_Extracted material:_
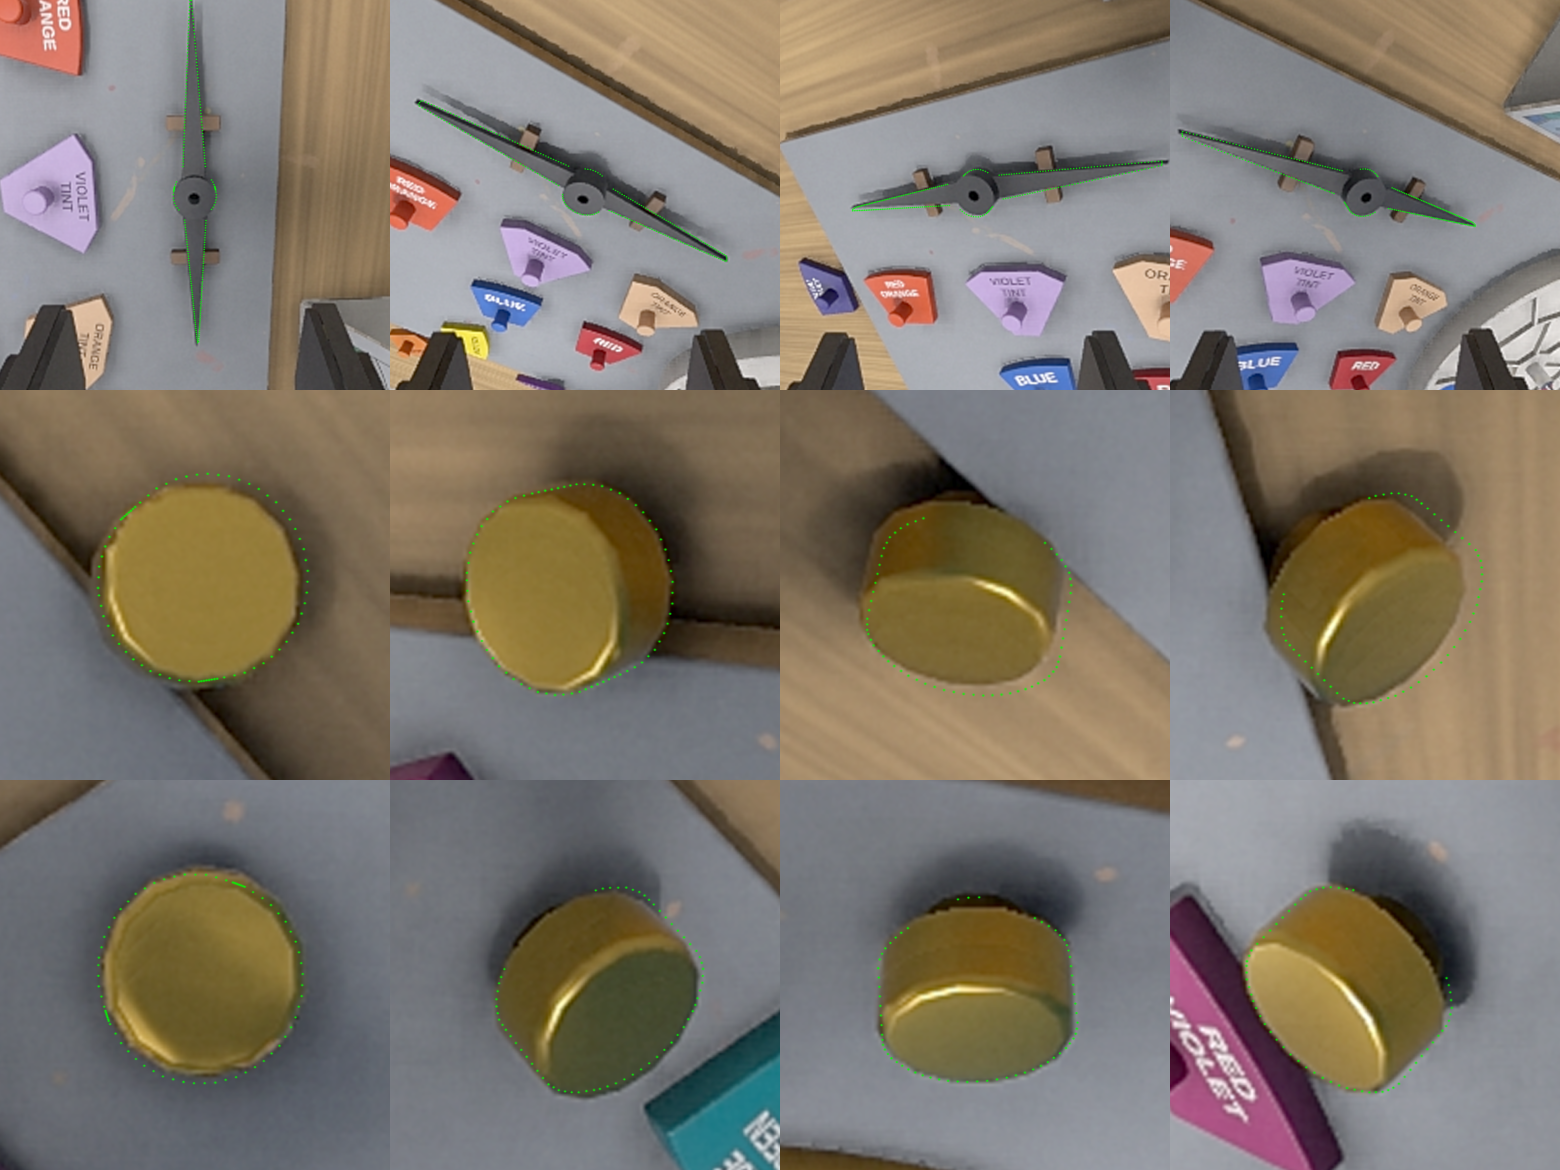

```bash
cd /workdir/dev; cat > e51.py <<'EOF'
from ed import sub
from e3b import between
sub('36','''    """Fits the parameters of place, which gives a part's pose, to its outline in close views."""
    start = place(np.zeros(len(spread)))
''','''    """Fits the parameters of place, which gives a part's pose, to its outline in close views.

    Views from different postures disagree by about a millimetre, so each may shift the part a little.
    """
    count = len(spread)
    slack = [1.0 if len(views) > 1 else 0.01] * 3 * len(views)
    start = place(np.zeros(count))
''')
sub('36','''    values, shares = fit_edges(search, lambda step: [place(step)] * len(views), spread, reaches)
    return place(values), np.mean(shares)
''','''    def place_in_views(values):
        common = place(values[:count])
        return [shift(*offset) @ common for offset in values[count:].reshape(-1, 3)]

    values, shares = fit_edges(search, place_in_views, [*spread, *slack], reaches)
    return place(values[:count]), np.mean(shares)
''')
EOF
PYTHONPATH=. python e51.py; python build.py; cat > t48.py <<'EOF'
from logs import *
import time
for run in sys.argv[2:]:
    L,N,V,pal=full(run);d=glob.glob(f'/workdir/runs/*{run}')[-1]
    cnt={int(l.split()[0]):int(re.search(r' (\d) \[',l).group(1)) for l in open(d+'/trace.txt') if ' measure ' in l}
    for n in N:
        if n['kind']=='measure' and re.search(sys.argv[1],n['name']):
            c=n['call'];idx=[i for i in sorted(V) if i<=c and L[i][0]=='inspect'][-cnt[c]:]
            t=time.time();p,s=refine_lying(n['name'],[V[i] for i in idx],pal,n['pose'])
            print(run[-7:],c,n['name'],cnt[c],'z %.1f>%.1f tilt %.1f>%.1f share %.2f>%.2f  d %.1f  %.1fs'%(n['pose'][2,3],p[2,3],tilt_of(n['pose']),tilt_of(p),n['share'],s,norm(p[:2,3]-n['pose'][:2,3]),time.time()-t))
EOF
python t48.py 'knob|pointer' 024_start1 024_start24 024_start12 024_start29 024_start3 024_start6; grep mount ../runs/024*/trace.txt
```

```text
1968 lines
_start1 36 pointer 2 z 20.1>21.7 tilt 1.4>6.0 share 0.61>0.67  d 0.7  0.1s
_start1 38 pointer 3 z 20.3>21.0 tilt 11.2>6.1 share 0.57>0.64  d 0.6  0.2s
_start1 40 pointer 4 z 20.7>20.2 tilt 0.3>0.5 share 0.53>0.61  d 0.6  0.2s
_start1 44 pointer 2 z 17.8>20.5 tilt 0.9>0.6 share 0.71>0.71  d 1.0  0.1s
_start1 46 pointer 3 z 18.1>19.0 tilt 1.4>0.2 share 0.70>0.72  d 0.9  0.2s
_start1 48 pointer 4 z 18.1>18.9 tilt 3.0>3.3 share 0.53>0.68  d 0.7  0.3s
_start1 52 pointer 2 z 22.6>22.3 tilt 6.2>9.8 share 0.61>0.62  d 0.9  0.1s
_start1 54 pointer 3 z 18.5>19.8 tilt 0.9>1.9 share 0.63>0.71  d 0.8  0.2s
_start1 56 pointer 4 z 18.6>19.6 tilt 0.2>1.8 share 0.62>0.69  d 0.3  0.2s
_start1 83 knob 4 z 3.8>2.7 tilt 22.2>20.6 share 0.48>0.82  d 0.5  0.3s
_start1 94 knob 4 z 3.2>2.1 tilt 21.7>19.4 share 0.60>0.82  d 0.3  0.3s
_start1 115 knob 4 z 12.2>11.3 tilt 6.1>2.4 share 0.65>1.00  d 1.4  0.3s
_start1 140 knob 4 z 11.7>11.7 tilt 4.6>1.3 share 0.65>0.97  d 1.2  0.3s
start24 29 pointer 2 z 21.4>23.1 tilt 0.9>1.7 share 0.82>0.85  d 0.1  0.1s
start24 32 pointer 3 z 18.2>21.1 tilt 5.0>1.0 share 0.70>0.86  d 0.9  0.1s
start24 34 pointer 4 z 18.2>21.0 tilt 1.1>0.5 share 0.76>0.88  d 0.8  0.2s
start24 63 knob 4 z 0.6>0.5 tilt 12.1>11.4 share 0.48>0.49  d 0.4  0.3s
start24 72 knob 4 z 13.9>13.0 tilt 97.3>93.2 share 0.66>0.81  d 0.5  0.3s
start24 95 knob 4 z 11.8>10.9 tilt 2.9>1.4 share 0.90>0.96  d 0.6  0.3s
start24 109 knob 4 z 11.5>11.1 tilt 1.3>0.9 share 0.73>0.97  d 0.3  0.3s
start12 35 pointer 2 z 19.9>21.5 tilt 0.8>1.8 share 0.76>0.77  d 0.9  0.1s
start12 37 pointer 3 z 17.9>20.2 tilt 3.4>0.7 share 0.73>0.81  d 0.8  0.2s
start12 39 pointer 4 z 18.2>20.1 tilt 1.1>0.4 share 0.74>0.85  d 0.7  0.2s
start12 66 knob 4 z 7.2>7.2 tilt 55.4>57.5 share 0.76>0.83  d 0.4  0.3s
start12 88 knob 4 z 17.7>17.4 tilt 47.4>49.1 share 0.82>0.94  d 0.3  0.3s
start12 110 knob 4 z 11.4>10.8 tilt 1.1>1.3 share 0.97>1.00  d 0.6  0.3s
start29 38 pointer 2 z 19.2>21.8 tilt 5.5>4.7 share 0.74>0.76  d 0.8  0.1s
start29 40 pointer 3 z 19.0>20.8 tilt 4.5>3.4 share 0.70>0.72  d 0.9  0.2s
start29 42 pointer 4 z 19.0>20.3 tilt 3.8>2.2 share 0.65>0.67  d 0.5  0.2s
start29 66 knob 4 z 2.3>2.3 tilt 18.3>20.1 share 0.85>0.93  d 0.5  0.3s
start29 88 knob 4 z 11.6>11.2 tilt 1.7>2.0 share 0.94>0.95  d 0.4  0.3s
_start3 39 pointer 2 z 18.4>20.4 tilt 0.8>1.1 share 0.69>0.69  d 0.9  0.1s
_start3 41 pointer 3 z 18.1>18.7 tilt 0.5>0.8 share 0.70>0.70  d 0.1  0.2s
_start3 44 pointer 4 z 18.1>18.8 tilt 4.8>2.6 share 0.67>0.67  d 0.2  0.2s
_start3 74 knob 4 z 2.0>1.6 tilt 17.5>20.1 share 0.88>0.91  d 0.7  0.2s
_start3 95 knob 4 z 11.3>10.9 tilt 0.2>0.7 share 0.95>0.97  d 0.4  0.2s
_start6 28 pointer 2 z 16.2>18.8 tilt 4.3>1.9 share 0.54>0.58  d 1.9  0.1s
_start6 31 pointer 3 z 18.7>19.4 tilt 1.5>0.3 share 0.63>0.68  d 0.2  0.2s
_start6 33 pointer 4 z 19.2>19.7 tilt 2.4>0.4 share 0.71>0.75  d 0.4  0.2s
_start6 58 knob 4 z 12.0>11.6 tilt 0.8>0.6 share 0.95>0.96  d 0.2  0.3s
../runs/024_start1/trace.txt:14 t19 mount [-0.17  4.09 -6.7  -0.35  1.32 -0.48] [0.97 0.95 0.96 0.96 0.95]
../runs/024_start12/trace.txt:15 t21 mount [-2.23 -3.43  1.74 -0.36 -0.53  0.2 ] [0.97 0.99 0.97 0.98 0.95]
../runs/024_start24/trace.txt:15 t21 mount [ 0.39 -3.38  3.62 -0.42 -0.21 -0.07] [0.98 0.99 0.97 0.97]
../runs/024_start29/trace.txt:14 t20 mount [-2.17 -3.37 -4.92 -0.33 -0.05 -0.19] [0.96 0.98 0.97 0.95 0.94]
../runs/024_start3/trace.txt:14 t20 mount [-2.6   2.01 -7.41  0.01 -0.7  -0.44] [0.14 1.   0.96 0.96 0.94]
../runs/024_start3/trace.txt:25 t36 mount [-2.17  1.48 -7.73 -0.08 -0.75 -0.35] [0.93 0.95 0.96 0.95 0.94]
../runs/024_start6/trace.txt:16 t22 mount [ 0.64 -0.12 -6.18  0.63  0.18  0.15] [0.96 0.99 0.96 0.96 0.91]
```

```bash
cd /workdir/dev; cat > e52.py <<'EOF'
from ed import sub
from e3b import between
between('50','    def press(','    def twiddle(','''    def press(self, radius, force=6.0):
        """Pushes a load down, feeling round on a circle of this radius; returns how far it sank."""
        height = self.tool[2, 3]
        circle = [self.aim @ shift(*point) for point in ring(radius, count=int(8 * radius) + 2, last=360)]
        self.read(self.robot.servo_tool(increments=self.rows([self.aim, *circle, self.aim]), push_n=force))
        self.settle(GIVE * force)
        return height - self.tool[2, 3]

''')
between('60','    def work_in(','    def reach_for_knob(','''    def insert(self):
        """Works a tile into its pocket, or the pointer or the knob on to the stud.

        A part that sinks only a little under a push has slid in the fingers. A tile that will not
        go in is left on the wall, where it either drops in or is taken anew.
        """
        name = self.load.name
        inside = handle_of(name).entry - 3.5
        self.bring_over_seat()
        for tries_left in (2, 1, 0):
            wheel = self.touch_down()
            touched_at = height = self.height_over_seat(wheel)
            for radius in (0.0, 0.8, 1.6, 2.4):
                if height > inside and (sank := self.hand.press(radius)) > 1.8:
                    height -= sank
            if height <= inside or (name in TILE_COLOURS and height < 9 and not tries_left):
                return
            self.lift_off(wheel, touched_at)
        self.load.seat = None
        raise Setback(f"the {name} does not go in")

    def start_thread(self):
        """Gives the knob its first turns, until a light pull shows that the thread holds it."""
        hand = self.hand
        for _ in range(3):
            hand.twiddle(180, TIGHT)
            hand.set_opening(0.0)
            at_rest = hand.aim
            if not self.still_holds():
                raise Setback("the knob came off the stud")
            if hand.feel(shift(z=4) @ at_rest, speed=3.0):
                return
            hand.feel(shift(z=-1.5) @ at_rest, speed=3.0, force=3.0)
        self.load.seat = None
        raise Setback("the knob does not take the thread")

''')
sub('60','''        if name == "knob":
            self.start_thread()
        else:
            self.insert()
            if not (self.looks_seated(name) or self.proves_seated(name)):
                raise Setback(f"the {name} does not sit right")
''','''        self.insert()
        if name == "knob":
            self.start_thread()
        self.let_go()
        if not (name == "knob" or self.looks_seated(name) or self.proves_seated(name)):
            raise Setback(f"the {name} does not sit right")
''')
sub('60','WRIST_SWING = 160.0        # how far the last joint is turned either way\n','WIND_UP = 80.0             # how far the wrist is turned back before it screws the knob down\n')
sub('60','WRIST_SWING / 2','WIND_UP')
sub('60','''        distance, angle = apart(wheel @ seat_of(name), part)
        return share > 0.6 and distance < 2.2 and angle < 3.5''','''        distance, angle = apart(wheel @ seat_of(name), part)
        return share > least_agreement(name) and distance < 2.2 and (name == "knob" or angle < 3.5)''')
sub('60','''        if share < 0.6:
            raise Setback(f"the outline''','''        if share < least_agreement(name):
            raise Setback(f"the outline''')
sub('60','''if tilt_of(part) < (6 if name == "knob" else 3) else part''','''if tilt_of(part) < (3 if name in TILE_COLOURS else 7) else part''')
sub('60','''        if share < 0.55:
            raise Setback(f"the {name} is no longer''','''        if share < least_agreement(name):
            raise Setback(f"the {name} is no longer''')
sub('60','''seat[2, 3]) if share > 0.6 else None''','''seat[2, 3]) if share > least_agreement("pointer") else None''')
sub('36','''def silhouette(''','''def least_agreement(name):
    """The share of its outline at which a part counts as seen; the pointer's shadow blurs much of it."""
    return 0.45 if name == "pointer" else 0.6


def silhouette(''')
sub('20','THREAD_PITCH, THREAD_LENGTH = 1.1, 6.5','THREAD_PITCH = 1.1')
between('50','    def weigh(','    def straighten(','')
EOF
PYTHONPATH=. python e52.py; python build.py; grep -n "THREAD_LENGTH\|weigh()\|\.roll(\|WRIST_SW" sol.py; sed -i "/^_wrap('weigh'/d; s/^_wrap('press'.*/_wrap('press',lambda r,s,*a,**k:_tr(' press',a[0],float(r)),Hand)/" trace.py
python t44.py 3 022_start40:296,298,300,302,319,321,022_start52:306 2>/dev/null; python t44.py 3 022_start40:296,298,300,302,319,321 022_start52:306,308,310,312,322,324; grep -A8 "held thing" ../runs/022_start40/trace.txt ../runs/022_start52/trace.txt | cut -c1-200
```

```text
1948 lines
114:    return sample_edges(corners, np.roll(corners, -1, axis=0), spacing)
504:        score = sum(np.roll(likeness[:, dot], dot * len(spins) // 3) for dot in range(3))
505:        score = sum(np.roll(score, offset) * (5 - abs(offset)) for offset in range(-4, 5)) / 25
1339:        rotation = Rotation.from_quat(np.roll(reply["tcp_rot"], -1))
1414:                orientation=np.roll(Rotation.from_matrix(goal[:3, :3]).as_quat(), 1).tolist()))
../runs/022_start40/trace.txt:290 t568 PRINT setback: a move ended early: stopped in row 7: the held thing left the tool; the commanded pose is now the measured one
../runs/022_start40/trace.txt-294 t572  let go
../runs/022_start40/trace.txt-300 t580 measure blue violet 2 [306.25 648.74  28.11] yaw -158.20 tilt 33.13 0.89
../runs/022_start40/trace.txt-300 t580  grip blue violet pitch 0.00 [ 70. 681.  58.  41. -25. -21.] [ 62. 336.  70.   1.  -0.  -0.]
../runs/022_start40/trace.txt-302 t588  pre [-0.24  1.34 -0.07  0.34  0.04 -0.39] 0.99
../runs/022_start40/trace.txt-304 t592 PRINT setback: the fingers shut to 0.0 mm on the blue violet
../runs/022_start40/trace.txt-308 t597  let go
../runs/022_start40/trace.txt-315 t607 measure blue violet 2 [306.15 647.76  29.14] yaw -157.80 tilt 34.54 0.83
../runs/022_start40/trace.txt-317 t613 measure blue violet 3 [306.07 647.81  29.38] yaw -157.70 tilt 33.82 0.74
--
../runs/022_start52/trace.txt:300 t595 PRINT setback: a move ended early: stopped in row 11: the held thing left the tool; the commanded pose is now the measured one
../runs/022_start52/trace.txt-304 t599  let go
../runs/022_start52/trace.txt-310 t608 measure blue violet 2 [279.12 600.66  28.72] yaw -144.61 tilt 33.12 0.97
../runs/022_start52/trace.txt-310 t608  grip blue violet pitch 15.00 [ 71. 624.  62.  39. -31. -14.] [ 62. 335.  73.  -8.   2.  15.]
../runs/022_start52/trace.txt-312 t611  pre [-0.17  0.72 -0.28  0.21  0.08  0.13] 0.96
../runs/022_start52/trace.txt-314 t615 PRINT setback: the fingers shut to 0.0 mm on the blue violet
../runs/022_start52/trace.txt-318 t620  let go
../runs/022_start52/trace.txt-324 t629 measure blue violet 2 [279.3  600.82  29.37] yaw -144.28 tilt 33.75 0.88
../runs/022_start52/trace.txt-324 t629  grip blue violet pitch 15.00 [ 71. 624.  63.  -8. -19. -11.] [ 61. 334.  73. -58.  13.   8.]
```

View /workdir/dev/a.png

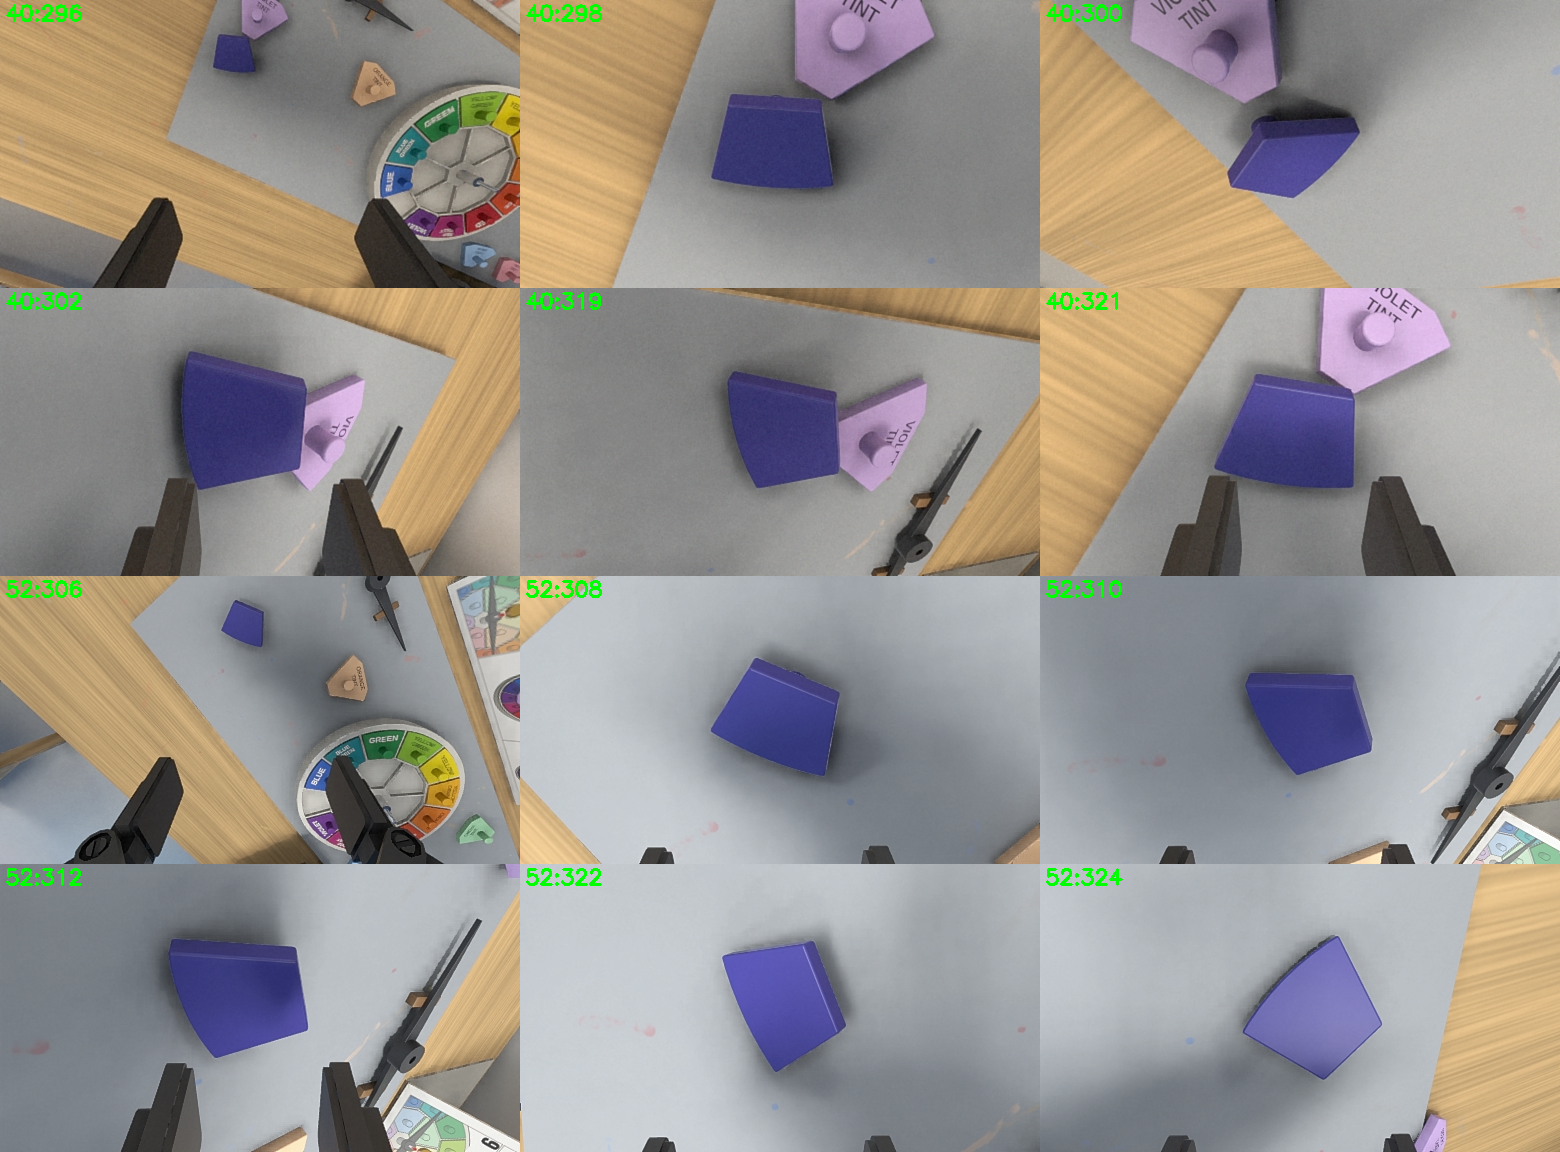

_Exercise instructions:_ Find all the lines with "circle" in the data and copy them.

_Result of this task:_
        """Pushes a load down, feeling round on a circle of this radius; returns how far it sank."""
        circle = [self.aim @ shift(*point) for point in ring(radius, count=int(8 * radius) + 2, last=360)]
        self.read(self.robot.servo_tool(increments=self.rows([self.aim, *circle, self.aim]), push_n=force))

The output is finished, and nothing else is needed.